The lipstick wars were fully engaged when the McCain campaign produced another ad saying Obama favored "comprehensive sex education" for kindergartners.
The charge triggered the sort of headlines becoming increasingly common in major newspapers and wire services monitoring the factual content of political ads and speeches.
"Ad on Sex Education Distorts Obama Policy," was the headline on a New York Times article Thursday.
"McCain's 'Education' Spot is Dishonest, Deceptive," The Washington Post's "Fact Checker" article said.
Major news organizations have written such fact-checking articles for years. "But in the last two election cycles, the very notion that the facts matter seems to be under assault," said Michael Delli Carpini, an authority on political ads at the University of Pennsylvania's Annenberg School for Communication.
"Candidates and their consultants seem to have learned that as long as you don't back down from your charges or claims, they will stick in the minds of voters regardless of their accuracy or at a minimum, what the truth is will remain murky, a matter of opinion rather than fact," he said.
With Palin giving McCain's campaign a boost in the polls, Obama supporters are nervously watching to see what impact the latest claims will have.
Surveys already show that most people believe Obama would raise their taxes -- a regular McCain claim -- even though independent groups such as the Tax Policy Center concluded that four out of five U.S. households would receive tax cuts under his proposals.
One person who IS calling it as he sees it is Paul Krugman of the NYTimes. Here is a bit of his latest column.
Dishonesty is nothing new in politics. I spent much of 2000 — my first year at The Times — trying to alert readers to the blatant dishonesty of the Bush campaign’s claims about taxes, spending and Social Security.

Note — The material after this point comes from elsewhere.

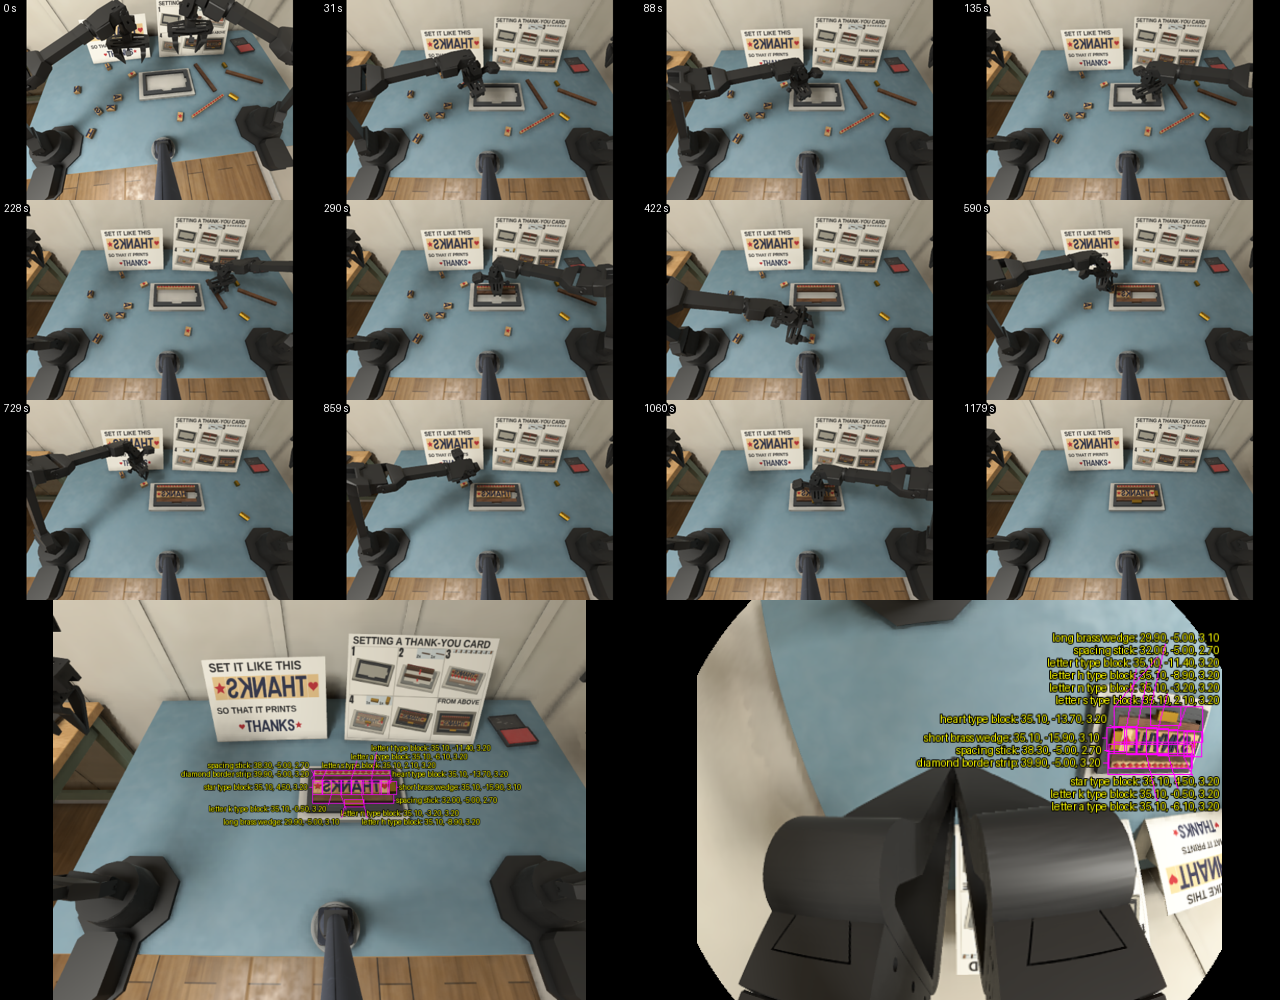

But I can’t think of any precedent, at least in America, for the blizzard of lies since the Republican convention. The Bush campaign’s lies in 2000 were artful — you needed some grasp of arithmetic to realize that you were being conned. This year, however, the McCain campaign keeps making assertions that anyone with an Internet connection can disprove in a minute, and repeating these assertions over and over again.
And now the team that hopes to form the next administration is running a campaign that makes Bush-Cheney 2000 look like something out of a civics class. What does that say about how that team would run the country?
What it says, I’d argue, is that the Obama campaign is wrong to suggest that a McCain-Palin administration would just be a continuation of Bush-Cheney. If the way John McCain and Sarah Palin are campaigning is any indication, it would be much, much worse.
That’s about how I feel about it myself. I never would have believed that we might end up with an administration worse than Bush 43. I’m beginning to think I am wrong. This could be an unmitigated disaster if McCain/Palin are elected. They aren’t even embarrassed or bother to change their stories when they are caught lying.